Banks Must Include Interest Calculation Process in Loan Contracts Provided to Borrowers
Prevent Excessive Charges by Avoiding Omission of Income and Collateral

A bill aimed at preventing financial consumers like Lee from suffering such damages has been proposed in the National Assembly. Jin Sunmi, a member of the Political Affairs Committee from the Democratic Party of Korea, introduced an amendment to the 'Financial Consumer Protection Act' that requires banks to specify the income and collateral information used as the basis for calculating interest in the loan contracts provided to borrowers, and to include the interest rate calculation process as well.


On the 9th, Representative Jin explained, "There have been cases where banks omitted information about borrowers’ income and collateral, which are the basis for calculating loan interest rates, resulting in the application of higher interest rates than should have been applied. There are criticisms that banks are taking excessive profits in this process, so this measure aims to prevent disputes caused by interest rate hikes and protect financial consumers."


"Reveal the Entire Process of Income and Collateral-Based Loan Interest Calculation"... Pressure from the National Assembly On the 7th, a scene at a bank counter in Seoul as major commercial banks continue to lower loan interest rates and raise interest rates on regular savings and installment savings products. Photo by Kang Jin-hyung aymsdream@


Currently, when receiving a loan at a bank counter, financial consumers fill out a loan consultation application form including their income and collateral. Even when applying for a loan through a bank app, they enter this information themselves. Banks obtain customer consent to verify collateral by obtaining certified copies of real estate registers and confirm income based on health insurance premium payment records.

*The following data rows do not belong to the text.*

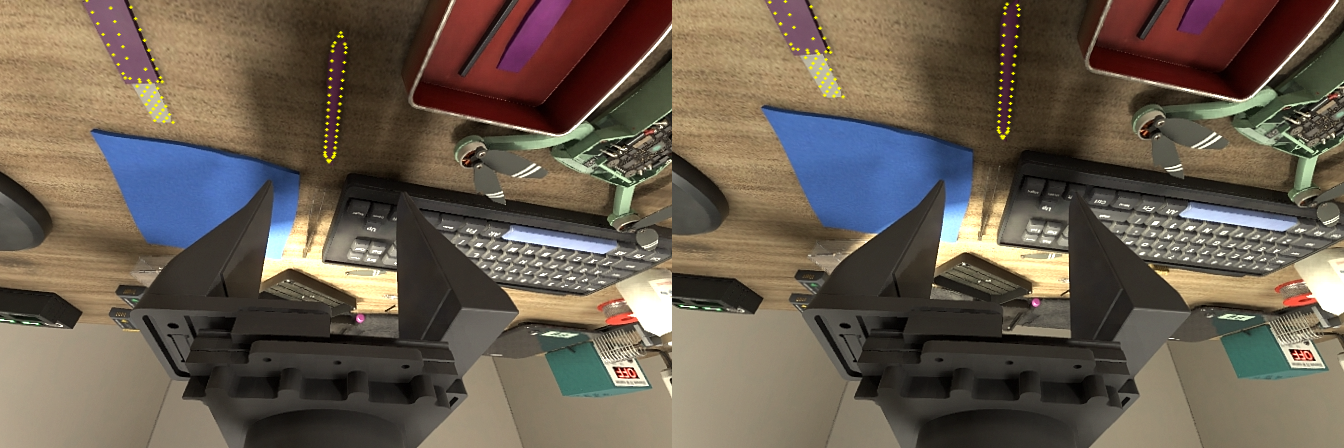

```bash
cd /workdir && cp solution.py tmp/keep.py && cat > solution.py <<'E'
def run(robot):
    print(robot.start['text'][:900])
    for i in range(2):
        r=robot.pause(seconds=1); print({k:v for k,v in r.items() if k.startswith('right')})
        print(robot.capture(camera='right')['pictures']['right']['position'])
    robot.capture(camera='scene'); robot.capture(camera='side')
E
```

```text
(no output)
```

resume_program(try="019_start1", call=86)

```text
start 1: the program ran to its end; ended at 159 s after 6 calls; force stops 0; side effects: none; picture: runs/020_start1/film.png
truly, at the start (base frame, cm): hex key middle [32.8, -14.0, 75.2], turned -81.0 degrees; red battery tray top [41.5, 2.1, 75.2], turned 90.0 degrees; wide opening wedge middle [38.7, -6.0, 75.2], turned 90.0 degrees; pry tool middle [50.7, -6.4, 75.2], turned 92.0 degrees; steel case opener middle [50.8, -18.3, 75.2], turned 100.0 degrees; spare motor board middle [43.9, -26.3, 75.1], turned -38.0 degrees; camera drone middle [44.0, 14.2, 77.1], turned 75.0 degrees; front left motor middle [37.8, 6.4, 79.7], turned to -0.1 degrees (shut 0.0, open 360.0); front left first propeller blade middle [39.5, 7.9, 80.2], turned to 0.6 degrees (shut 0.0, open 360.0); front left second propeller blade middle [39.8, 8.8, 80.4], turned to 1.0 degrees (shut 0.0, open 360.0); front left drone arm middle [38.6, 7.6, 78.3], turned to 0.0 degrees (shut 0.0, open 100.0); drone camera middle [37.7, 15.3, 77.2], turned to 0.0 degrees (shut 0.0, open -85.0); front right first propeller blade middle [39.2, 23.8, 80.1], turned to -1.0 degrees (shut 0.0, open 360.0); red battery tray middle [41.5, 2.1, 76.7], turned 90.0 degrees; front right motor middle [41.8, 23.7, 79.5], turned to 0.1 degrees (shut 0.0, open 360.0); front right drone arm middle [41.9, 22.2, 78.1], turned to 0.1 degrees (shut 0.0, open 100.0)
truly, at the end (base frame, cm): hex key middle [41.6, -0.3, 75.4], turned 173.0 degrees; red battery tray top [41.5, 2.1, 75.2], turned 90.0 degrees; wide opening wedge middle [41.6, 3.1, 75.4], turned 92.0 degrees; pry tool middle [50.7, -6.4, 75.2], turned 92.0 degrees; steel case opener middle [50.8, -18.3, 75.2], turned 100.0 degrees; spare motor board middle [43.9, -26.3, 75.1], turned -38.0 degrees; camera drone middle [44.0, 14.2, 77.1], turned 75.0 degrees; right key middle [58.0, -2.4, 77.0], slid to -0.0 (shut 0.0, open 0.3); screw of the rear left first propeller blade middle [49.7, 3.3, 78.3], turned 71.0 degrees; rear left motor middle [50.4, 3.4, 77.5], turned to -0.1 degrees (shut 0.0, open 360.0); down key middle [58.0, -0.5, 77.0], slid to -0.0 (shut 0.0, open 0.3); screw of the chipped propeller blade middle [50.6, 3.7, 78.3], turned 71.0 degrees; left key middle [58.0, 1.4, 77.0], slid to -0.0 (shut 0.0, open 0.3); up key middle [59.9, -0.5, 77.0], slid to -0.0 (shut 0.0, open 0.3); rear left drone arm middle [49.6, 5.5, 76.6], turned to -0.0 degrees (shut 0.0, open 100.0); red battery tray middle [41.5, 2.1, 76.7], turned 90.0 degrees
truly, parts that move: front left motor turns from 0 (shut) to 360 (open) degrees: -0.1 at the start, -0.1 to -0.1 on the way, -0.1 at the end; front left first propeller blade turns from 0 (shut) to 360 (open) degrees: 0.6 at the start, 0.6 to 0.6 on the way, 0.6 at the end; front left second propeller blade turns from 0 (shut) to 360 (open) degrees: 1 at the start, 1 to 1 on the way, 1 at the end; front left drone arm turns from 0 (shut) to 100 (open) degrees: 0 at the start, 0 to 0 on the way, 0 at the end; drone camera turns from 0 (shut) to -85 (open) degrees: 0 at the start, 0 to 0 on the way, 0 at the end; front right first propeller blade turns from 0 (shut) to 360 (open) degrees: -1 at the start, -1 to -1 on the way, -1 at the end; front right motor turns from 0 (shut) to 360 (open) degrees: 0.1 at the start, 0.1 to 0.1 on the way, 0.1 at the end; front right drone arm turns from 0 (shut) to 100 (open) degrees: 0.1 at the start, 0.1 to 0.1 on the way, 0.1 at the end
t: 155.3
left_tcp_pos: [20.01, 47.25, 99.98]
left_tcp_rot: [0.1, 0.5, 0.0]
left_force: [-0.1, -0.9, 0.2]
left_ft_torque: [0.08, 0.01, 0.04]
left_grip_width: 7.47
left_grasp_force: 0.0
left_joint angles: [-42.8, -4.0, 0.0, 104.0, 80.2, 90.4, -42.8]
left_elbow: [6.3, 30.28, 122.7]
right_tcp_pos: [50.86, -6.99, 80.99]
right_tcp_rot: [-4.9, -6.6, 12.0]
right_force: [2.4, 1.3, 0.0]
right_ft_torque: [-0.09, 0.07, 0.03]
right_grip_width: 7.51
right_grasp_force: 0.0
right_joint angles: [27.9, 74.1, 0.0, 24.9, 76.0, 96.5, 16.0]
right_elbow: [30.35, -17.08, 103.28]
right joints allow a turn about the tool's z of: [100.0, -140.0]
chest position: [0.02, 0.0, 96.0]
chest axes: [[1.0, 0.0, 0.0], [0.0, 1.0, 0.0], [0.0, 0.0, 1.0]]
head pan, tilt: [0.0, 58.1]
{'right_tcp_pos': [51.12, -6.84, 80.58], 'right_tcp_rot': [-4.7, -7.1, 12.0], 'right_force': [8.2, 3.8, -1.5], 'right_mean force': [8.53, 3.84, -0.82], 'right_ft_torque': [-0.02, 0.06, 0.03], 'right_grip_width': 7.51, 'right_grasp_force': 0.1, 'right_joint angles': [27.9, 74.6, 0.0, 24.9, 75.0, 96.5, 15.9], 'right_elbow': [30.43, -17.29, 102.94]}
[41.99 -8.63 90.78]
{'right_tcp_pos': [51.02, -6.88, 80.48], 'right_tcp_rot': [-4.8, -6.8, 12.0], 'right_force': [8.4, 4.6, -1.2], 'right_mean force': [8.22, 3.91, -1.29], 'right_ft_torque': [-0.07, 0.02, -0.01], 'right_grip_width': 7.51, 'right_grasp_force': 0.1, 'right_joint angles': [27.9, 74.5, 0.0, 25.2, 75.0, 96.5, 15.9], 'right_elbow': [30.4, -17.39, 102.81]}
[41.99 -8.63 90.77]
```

Although banks go through this process before the loan, they argue that detailing the interest calculation process in the loan contract is equivalent to disclosing trade secrets.


Commercial Banks: "Disclosing Costs Is Like Revealing Trade Secrets"

An official from a commercial bank said, "When calculating interest rates, higher interest is charged to people with poor credit ratings or a risk of default, and if such information is included in the contract, it would cause more confusion. The interest calculation procedure is like a trade secret from the bank’s perspective, so disclosing it is equivalent to revealing costs."


Meanwhile, according to the ‘Interest Rate Information Disclosure System Improvement Plan’ announced by the Financial Services Commission last month, around the 20th of this month, the Korea Federation of Banks website will publicly compare the net interest margin (the difference between deposit and loan interest rates) based on new transaction amounts. The loan interest rate calculation system will also be revised. Loan interest rates are determined by adding the bank’s margin, called the spread, to the benchmark interest rate, then subtracting preferential rates applied to financial consumers.


The benchmark interest rate is influenced by market rates such as financial bonds and COFIX, but the spread varies by bank. Since banks use different criteria such as operating costs, risk, liquidity, credit premium, capital costs, legal costs, and target profit rates, the authorities judged that transparency is lacking. Accordingly, the Financial Services Commission has required banks to apply different costs depending on the type and scale of loans. Applying a single cost rate regardless of loan type could lead to excessive cost allocation for some loans.